- Operation Brđani '91: Part of the Croatian War of Independence
| Date | August 22, 1991 |
| Location | Sunja, Sisak, Croatia |
| Result | Yugoslav People's Army victory |

Belligerents
- Yugoslavia: Croatia

Commanders and leaders
- Unknown: Davor Smuđ

Units involved
- Yugoslav People's Army Yugoslav Ground Forces;: Croatian Interior Ministry 2nd Guards Brigade "Thunders, Gromovi" Independent 57th battalion "Marijan Celjak”

Strength
- Unknown: 86 – 87 troops

Casualties and losses
- Unknown: 5 killed, 17 wounded,

= Operation Brđani '91 =

Operation Brđani '91 (Croatian: Operacija Brđani '91) was a military action under taken by the Croatian National Guard (Croatian: Zbor narodne garde, ZNG) and the 2nd Guards Brigade on August 22, 1991. The goal of the Croatian National Guard (Croatian: Zbor narodne garde, ZNG) and the 2nd Guards Brigade was to unblock communication lines between Sunja and Sisak in the Banovina region, which were under JNA – SAO Krajina control, the Croatian forces participating in this operation also attempted to stop the advance of the Yugoslav People's Army in the SAO Western Slavonia battleground, including the roads around Komarevo and Sunj.

==Order of battle==
The Croatian tactical group included 3 various units, whilst the number of Yugoslav People's Army personnel is unknown. The Croatian tactical lacked sufficient weaponry and supplies. The Croatian tactical group included; Croatian Interior Ministry, 2nd Guards Brigade "Thunders, Gromovi" and the Independent 57th "Marijan Celjak" battalion. The Serbs had more modern equipment and more weaponry, which was used by the Yugoslav People's Army during the operation.

==Timeline==
At midnight, a Croatian National Guard (ZNG) company, led by one of the commanders from the units of the Croatian tactical group, set out from Komarevo to liberate the road to Sunja. The company navigated through Magyars, Letovanaci, Čakal, and Trnjan before reaching the Brđani Kosa road. After a long and challenging journey, the company arrived at the Brđani Kosa road and was greeted by the villagers, who had been subjected to years of Yugoslav People's Army (JNA) occupation. The company paused to regroup and reorganize before receiving reinforcements.

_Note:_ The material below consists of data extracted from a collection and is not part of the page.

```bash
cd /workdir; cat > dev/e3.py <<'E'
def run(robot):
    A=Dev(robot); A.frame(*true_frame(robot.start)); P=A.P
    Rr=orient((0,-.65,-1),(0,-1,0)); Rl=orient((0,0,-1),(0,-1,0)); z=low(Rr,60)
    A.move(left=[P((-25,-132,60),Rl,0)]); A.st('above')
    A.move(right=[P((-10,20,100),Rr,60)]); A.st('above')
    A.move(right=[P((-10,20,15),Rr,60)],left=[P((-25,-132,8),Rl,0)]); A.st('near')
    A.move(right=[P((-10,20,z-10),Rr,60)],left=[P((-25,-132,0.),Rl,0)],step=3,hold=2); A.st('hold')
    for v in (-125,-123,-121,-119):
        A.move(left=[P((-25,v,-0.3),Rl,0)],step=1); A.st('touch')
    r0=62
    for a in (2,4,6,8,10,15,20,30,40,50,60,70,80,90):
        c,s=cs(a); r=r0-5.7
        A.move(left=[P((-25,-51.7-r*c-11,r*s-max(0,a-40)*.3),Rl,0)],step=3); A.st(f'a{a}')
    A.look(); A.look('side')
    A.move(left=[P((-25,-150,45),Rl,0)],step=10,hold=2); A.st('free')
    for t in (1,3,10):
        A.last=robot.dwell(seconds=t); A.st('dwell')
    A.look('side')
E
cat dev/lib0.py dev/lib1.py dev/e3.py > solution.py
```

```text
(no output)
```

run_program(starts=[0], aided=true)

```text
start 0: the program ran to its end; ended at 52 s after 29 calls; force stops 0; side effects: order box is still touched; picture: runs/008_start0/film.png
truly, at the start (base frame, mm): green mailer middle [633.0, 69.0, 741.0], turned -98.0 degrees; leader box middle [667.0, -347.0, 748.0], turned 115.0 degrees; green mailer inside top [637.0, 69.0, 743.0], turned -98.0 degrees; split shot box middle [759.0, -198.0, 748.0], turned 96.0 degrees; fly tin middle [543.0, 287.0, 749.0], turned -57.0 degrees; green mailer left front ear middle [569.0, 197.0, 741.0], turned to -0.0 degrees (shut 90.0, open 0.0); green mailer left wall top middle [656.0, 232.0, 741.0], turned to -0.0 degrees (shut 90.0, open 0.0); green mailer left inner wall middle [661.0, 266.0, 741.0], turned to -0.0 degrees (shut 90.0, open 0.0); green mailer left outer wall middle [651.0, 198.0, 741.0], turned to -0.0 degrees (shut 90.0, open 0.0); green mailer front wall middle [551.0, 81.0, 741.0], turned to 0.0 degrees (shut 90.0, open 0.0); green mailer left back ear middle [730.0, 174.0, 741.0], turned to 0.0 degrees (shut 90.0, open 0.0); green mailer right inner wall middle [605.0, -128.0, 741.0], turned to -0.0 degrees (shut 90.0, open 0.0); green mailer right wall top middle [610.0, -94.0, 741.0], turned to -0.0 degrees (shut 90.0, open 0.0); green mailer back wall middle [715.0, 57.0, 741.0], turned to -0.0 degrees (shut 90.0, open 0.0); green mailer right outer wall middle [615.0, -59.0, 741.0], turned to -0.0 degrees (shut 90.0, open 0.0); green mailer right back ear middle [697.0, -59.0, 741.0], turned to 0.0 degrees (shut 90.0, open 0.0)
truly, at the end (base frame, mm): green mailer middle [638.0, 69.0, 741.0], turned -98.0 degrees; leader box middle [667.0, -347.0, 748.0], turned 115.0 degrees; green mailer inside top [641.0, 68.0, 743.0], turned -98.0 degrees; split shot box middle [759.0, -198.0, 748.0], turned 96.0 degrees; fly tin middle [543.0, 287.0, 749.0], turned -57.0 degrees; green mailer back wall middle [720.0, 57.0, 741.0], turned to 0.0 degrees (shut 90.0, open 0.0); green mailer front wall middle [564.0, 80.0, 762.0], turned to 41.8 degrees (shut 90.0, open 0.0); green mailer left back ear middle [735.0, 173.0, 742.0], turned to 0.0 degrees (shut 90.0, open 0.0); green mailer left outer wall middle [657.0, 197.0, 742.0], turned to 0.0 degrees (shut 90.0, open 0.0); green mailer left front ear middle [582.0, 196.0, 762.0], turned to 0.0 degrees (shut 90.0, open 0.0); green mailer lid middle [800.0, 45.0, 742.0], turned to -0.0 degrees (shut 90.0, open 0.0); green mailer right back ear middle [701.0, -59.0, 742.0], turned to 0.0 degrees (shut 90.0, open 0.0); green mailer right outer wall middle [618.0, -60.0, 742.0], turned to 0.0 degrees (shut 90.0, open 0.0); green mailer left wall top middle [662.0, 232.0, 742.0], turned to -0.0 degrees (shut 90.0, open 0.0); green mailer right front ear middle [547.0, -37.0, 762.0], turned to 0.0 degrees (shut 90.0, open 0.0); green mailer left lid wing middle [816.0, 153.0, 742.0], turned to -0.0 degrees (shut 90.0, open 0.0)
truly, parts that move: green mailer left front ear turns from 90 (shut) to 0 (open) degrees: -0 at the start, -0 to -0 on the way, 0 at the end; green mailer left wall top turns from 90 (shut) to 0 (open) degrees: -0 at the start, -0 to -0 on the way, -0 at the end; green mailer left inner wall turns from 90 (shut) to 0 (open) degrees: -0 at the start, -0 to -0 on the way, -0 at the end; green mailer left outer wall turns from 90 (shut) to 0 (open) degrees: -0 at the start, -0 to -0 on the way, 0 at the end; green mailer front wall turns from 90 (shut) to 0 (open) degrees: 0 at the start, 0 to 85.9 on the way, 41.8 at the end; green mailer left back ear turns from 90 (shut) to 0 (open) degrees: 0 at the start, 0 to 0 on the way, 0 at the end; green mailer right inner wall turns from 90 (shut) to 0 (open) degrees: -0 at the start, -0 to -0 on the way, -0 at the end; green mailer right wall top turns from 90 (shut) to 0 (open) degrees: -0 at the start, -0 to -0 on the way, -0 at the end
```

After the Croats regrouped their forces, the ZNG forces advanced towards Sunja, but their progress was halted near Brđan Cesta. The JNA launched a fierce counterattack, raining down bullets and artillery fire on the ZNG positions. Five ZNG fighters were killed in action, and 17 others were wounded. Despite the intense fighting, the ZNG refused to retreat, continuing to defend their positions with all available resources.

===Railway station ambush===
As dawn began to break a day later, the ZNG forces regrouped at the Sunja railway station. Unbeknownst to them, the JNA had planned a decisive ambush. From this advantageous position, they unleashed a torrent of machine gun fire and artillery shells upon the exhausted ZNG troops. The ferocity of the attack caught the Croats off guard, sending shockwaves through their ranks.
In this chaotic moment, 1 more ZNG fighters lost their lives, while many others were injured. The JNA’s relentless onslaught forced the ZNG to fall back and reorganize their lines. Despite this setback, the ZNG refused to yield, determined to push forward and reclaim their territory.

==Aftermath==
The Croatian Army suffered 5 killed and 17 wounded, all of whom belonged to the 2nd Guards Brigade "Gromovi, Thunders" the Croats, whom lacked aforementioned Weaponry and supplies managed to inflict casualties on Yugoslav Personnel.

The Croatian Army failed to meet its goal of reconnecting communications with Sisak and Sunja, this included its other goals. With the aftermath of Operation Brđani '91, the defense of the Sisak-Sunja commenced, as the Yugoslav People's Army had been invading the Banovina region since Mid 1991.